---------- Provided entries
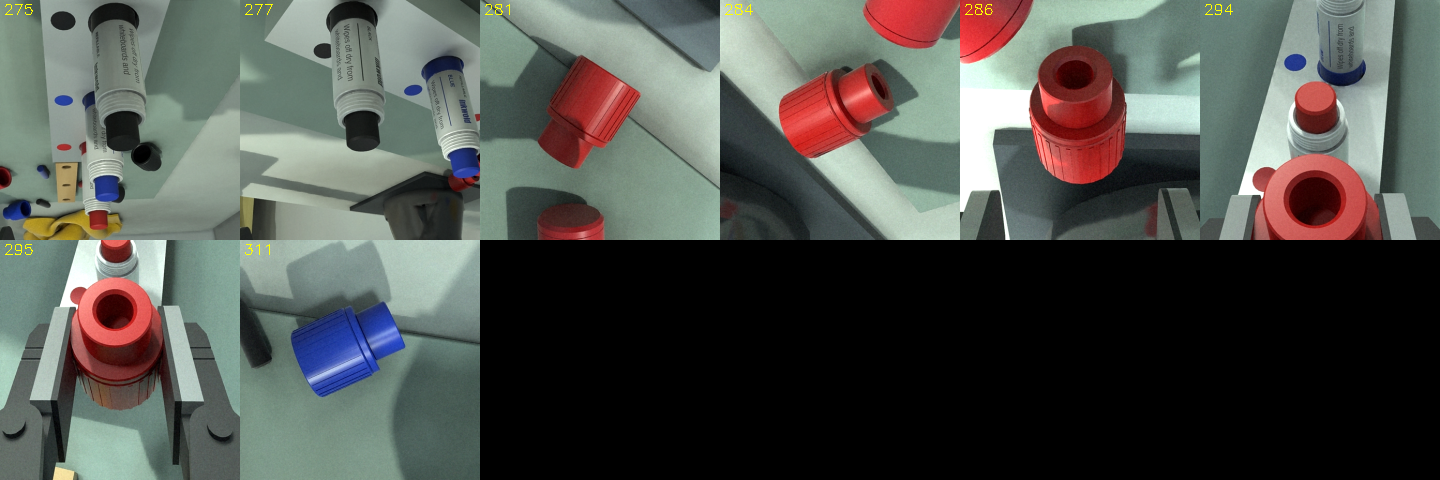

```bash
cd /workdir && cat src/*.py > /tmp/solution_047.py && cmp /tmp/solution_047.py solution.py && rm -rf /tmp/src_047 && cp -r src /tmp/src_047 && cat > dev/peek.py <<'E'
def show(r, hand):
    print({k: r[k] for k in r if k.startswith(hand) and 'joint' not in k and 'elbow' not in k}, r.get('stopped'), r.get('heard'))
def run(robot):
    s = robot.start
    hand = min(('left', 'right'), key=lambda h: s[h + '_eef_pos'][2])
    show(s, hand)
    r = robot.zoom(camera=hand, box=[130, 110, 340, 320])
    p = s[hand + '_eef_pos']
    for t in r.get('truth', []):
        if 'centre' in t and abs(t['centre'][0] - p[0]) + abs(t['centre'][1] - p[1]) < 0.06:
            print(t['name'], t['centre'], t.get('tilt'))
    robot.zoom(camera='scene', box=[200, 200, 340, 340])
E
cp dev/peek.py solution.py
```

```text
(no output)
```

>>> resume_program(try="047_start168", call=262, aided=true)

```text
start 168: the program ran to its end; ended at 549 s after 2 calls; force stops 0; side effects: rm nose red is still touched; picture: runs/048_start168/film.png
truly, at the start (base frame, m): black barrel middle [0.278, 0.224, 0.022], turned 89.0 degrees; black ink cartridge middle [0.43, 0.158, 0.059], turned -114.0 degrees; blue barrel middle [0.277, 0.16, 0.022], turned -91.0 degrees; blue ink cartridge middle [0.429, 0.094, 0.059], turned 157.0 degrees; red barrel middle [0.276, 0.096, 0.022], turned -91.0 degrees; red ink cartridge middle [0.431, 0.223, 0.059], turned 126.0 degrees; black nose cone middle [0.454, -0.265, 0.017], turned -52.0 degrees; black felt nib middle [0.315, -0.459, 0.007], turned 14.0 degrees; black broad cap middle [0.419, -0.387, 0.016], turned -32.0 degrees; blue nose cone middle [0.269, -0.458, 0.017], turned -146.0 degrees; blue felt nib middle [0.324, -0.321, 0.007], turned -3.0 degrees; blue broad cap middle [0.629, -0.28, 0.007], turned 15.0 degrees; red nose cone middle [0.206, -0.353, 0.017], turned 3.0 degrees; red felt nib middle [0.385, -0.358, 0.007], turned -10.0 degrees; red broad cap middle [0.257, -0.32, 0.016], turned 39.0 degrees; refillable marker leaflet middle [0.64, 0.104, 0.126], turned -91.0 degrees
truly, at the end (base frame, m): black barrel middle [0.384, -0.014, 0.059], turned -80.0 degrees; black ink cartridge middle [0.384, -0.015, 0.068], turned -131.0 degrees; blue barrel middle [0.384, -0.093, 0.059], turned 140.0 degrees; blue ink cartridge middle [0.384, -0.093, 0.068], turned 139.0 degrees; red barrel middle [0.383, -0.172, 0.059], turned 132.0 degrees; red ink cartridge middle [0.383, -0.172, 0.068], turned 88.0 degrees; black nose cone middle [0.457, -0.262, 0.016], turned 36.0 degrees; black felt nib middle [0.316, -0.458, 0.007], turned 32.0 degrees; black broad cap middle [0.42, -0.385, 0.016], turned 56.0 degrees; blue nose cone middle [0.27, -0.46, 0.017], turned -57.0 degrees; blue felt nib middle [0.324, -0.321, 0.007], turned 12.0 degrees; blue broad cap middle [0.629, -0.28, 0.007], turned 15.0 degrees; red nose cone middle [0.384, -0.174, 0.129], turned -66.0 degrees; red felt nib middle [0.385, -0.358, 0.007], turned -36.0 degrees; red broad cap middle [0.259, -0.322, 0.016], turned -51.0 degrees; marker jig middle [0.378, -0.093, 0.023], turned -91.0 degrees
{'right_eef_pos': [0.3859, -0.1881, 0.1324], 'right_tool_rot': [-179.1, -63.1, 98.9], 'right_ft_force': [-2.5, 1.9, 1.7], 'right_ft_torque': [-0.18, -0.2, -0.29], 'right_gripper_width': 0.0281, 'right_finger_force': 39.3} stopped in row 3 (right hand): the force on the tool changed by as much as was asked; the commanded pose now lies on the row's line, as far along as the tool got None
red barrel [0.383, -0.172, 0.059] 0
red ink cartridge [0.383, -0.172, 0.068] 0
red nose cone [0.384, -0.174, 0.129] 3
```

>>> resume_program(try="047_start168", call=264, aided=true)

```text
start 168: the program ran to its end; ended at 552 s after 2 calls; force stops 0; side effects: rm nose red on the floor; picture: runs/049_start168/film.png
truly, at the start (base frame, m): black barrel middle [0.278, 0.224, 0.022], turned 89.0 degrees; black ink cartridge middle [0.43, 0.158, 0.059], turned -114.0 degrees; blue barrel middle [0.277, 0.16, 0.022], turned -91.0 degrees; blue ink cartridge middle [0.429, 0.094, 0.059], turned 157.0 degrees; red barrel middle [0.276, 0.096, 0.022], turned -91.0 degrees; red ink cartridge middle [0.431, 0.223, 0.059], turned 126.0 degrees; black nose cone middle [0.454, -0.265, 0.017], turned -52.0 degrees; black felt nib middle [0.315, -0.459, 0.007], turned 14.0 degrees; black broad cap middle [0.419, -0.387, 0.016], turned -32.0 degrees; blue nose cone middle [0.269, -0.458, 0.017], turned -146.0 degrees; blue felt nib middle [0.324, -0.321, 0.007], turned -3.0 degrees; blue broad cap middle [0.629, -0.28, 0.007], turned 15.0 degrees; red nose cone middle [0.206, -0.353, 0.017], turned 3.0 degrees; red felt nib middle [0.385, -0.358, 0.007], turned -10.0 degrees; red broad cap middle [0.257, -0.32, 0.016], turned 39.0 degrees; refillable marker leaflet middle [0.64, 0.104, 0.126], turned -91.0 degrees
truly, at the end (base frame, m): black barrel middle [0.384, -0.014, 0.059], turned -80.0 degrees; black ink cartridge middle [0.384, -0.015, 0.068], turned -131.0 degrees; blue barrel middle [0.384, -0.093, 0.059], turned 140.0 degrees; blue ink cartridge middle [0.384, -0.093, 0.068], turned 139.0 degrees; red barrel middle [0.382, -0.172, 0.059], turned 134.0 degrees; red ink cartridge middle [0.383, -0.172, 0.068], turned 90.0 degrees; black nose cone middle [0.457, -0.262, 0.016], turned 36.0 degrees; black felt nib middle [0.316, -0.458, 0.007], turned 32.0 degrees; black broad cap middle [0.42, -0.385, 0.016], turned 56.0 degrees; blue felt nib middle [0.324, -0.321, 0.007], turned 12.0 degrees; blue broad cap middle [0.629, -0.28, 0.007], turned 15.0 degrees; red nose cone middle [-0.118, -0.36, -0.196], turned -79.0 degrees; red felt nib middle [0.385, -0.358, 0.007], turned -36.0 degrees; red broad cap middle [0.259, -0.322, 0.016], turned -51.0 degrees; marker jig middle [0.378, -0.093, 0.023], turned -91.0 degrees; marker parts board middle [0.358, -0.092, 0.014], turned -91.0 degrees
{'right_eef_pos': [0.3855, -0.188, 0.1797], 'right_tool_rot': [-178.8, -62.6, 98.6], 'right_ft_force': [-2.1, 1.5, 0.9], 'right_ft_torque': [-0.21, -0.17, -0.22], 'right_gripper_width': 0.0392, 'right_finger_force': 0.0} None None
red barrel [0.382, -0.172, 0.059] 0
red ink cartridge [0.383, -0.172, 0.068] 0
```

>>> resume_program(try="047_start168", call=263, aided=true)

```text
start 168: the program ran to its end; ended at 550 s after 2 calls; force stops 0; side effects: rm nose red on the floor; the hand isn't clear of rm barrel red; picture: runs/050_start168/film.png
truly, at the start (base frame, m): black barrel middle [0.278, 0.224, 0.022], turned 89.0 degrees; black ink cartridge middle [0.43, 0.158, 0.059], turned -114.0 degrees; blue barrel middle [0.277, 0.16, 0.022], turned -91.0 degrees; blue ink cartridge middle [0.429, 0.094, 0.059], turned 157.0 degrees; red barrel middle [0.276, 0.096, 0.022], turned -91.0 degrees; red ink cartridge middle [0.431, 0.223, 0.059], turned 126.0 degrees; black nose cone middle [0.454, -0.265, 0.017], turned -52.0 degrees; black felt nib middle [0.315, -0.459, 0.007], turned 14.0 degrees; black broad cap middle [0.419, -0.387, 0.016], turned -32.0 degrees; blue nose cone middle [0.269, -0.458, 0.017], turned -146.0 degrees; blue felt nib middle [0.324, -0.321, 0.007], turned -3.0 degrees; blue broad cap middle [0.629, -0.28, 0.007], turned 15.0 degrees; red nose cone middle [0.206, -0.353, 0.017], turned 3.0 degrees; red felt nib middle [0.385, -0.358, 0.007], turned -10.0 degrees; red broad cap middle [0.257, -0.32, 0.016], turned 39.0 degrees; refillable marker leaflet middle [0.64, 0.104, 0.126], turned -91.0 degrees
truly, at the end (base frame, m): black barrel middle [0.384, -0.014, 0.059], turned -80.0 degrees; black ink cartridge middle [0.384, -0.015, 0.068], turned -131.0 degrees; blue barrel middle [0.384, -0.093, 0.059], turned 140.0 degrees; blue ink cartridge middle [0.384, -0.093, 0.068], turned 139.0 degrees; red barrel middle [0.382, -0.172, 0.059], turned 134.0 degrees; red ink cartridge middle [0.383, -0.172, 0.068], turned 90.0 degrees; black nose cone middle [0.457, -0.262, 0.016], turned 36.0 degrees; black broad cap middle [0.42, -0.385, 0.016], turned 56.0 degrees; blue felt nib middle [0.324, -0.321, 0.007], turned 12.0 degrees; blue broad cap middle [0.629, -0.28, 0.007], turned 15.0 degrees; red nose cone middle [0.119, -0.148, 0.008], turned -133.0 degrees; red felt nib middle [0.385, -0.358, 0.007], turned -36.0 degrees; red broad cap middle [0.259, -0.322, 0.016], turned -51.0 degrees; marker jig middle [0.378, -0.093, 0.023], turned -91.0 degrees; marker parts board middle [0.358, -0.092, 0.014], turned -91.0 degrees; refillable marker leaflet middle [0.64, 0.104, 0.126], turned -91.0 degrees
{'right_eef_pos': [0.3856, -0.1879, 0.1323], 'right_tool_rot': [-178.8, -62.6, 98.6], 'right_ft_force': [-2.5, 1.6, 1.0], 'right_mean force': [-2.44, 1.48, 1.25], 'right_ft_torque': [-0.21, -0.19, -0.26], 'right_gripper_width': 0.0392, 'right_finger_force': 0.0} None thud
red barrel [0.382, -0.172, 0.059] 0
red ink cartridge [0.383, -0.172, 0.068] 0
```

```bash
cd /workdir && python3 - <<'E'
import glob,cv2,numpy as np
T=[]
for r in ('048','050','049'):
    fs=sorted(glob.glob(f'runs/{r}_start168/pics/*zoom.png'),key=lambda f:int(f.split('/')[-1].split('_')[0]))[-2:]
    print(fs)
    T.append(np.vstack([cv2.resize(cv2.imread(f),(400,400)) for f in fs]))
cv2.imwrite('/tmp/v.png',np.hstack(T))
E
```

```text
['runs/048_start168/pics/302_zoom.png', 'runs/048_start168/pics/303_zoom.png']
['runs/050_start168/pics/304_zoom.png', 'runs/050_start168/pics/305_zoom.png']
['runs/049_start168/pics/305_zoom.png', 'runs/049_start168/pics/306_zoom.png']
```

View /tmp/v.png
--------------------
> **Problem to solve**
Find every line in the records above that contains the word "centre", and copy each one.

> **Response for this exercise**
        if 'centre' in t and abs(t['centre'][0] - p[0]) + abs(t['centre'][1] - p[1]) < 0.06:
            print(t['name'], t['centre'], t.get('tilt'))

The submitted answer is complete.